I also disagree that propagation time would be reduced. The forced refresh mechanism means that propagation can effectively be real time if needed. Without that mechanism propagation (especially revocation of breach keys) would be dependent on how often the many recipients choose to call the JWKS end point for each holder.

WestpacOpenBanking commented 4 years ago

Westpac supports Option 2 because it is a standards based approach. We believe where possible, the option of existing open standards will allow participants and the register itself to be implemented in less time with lower design, build, testing, management and support costs over time by leveraging commercially available software which is known to be secure through certification, testing and production experience. As would normally be the case in other applications implementing OIDC discovery, Data Recipients would discover the location of the JWKS endpoint through the OpenId Provider Configuration Endpoint as is included in the current information security profile.

Option 1 has the following risks and issues:

JamesMBligh commented 4 years ago

Another option is to adopt option 2 but extend the force refresh API to allow for active notification that any cached JWKS data should be flushed and obtained again.

This would allow for JWKS to be entirely standards based and alleviate the need for the Register to host any of this data. It would also, however, allow the ACCC to handle a critical event like a key breach notification across the CDR ecosystem.
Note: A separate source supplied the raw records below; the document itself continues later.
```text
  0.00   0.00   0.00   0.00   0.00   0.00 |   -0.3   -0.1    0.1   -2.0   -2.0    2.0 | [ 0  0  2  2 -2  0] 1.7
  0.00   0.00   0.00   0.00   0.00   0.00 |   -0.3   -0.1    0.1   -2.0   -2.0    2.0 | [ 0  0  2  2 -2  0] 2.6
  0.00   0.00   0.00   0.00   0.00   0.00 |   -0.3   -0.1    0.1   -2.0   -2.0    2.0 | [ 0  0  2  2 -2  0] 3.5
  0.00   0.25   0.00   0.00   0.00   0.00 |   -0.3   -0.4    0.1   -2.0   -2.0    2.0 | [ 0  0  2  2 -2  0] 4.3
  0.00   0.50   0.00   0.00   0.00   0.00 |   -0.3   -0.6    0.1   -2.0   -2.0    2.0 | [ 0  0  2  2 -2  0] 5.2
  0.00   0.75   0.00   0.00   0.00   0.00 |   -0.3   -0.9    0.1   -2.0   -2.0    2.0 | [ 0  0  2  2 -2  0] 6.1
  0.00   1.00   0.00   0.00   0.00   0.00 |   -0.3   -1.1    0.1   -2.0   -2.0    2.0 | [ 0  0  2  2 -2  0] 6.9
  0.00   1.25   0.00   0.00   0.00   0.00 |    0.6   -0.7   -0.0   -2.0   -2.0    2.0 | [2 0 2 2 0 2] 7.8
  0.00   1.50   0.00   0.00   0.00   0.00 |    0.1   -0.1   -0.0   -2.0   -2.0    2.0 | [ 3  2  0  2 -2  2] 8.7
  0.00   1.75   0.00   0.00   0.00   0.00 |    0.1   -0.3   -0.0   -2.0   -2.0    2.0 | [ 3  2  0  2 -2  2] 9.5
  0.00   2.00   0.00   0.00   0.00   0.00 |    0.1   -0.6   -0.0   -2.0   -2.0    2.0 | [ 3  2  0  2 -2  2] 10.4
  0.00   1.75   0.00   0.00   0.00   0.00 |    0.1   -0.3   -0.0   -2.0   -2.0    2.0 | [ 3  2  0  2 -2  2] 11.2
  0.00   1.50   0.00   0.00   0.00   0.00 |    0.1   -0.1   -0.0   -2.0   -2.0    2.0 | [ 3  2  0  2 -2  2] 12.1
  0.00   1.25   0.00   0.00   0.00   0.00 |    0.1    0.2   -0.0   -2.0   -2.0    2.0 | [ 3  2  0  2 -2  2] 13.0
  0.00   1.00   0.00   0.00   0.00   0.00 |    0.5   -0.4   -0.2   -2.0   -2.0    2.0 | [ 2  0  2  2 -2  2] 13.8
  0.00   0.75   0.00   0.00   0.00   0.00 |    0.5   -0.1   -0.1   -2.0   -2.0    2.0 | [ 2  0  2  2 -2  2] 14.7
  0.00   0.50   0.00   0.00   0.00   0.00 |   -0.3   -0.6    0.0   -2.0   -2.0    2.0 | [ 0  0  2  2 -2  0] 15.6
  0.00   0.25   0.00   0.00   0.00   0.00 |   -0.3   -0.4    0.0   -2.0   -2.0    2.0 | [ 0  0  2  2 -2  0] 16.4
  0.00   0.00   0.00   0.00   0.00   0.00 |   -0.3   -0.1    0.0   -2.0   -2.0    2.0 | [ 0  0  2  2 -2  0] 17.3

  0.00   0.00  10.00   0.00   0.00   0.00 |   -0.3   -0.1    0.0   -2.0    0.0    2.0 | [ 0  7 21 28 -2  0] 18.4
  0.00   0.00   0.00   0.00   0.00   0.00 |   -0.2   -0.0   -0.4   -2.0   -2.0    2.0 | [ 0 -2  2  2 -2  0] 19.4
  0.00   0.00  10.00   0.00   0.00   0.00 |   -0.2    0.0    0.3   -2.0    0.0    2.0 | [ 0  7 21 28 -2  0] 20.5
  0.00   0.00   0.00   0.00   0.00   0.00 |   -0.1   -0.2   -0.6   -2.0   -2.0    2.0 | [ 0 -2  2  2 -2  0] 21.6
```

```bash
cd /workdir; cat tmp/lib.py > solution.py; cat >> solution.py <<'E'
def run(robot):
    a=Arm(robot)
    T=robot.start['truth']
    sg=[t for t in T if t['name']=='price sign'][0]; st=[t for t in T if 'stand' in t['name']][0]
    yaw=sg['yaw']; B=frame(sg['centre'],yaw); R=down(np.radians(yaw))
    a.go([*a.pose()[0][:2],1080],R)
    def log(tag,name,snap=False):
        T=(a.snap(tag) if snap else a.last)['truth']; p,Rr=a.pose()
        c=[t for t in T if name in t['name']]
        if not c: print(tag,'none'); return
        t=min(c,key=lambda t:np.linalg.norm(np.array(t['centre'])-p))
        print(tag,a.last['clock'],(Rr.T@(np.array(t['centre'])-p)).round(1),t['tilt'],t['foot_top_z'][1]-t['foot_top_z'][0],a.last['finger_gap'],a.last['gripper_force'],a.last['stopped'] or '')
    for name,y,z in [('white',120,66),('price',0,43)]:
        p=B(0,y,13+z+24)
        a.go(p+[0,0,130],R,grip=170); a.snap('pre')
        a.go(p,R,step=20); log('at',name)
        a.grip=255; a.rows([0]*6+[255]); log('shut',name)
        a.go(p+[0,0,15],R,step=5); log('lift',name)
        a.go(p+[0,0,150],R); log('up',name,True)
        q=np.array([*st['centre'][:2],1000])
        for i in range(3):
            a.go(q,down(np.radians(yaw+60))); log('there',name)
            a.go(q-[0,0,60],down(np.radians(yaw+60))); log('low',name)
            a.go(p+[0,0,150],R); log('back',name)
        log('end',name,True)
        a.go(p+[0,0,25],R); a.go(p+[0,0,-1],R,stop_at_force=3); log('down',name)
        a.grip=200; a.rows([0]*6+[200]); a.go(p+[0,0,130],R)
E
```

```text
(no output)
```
commbankoss commented 4 years ago

Commonwealth Bank have observed that the ACCC desire to use JWKs as a control mechanism. If this is the intention then the ACCC will need to host JWKs endpoints for the use of regime participants. The ACCC will need to provide the UI and APIs for participants to manage keys.

NationalAustraliaBank commented 4 years ago

NAB strongly insists on Option 2 described in the decision proposal.

This option aligns to widely adopted and open standards approach for participants to publish provider configuration and enables participants to control & secure their JWKS.

Both Option 1 & 2 would utilising caching as one mechanism to mitigate against JWKS endpoint availability, however, with Option 2 the impact when the JWKS cache expires is now limited to interactions with that unavailable participant, rather than all participants in the ecosystem (Option 1).

CDR-Register-Stream commented 4 years ago

All, this issue has now been resolved and the proposed option 2 will be adopted. Thanks to all the contributors helping to bring this decision to a close.